Che obiettivi avete?
«Vogliamo coinvolgere 65 mila piccole e medie imprese entro il 2025 nella piattaforma “Ecosistema Esg”, per accompagnarle verso la sostenibilità. Per le aziende medio grandi, più del 25% delle garanzie Sace nel 2024 sarà a supporto di operazioni Esg. Vogliamo raggiungere il 50% nel 2030, anche grazie ad Archimede».
Che cos’è Archimede?
«La garanzia Sace sui prestiti che sarà strutturale, per sostenere le imprese anche dopo la fine della cornice emergenziale. È in legge di Bilancio, ci stiamo organizzando per essere pronti appena passa la manovra, si aggiungerà alle Garanzie Green nel mercato domestico. L’abbiamo chiamata così per l’effetto leva che può generare sugli investimenti. Garantisce fino al 70% del finanziamento presso le banche. Dura 25 anni contro gli 8,5 di Garanzia SupportItalia: durata ideale per gli investimenti infrastrutturali. Il plafond è di 60 miliardi per il 2024-29, è rivolto alle imprese medio-grandi. Con le misure emergenziali abbiamo erogato 70 miliardi a 10 mila imprese dall’aprile 2020».

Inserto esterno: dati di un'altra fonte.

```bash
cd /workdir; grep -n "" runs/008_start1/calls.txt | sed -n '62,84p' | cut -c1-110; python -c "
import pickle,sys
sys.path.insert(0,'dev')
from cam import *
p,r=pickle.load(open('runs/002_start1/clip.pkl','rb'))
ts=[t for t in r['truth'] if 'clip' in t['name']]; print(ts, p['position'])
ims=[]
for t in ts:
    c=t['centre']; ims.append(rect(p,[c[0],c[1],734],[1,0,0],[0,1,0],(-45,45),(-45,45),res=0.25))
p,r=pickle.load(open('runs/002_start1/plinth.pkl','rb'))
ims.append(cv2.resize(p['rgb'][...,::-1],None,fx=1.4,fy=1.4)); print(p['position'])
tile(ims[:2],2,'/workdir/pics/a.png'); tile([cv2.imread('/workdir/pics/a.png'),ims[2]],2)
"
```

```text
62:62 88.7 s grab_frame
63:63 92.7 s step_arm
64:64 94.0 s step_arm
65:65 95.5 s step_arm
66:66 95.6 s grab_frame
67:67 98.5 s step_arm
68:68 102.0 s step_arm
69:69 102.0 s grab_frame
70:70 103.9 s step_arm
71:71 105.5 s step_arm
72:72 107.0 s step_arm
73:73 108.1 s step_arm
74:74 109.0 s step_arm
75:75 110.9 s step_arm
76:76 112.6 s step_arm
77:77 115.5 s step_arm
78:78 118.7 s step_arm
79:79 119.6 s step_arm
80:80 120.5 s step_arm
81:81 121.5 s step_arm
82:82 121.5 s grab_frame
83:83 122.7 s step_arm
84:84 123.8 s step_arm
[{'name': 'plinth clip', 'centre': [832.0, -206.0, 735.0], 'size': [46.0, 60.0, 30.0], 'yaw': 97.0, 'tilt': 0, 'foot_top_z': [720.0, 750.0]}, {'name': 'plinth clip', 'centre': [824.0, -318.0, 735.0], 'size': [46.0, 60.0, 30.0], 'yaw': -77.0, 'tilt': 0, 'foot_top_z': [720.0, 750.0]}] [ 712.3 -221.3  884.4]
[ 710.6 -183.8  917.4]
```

Perché siete andati a Dubai?
«Il tema della sostenibilità è nel nostro piano industriale Insieme, al 2025. L’obiettivo 17 dell’Agenda 2030 dice che la sostenibilità non si raggiunge da soli, bisogna cooperare: la nostra linea. Il mondo degli Emirati è legato all’oil & gas ma sta investendo nella transizione ecologica».
Quanto vale l’export italiano verso gli Emirati arabi uniti?
«Sei miliardi. Prevediamo di chiudere l’anno con una crescita delle esportazioni verso i Paesi Opec intorno all’11%, in linea con gli ultimi dati Istat, e del 6,7% nel 2024. Tassi più alti dell’Ue e degli Usa».
Come va l’export di beni, in generale?
«Non chiuderemo il 2023 con i 650 miliardi previsti ma un po’ sotto, a 630-640, +2-3%, e l’anno prossimo prevediamo circa 660 milioni. In ogni caso è un terzo del prodotto interno lordo nazionale ed è l’unica componente che ha portato alla crescita, malgrado l’incertezza legata alle tensioni geopolitiche che sta frenando ovunque gli investimenti, e il prodotto interno lordo negativo della Germania che fa rallentare l’Europa».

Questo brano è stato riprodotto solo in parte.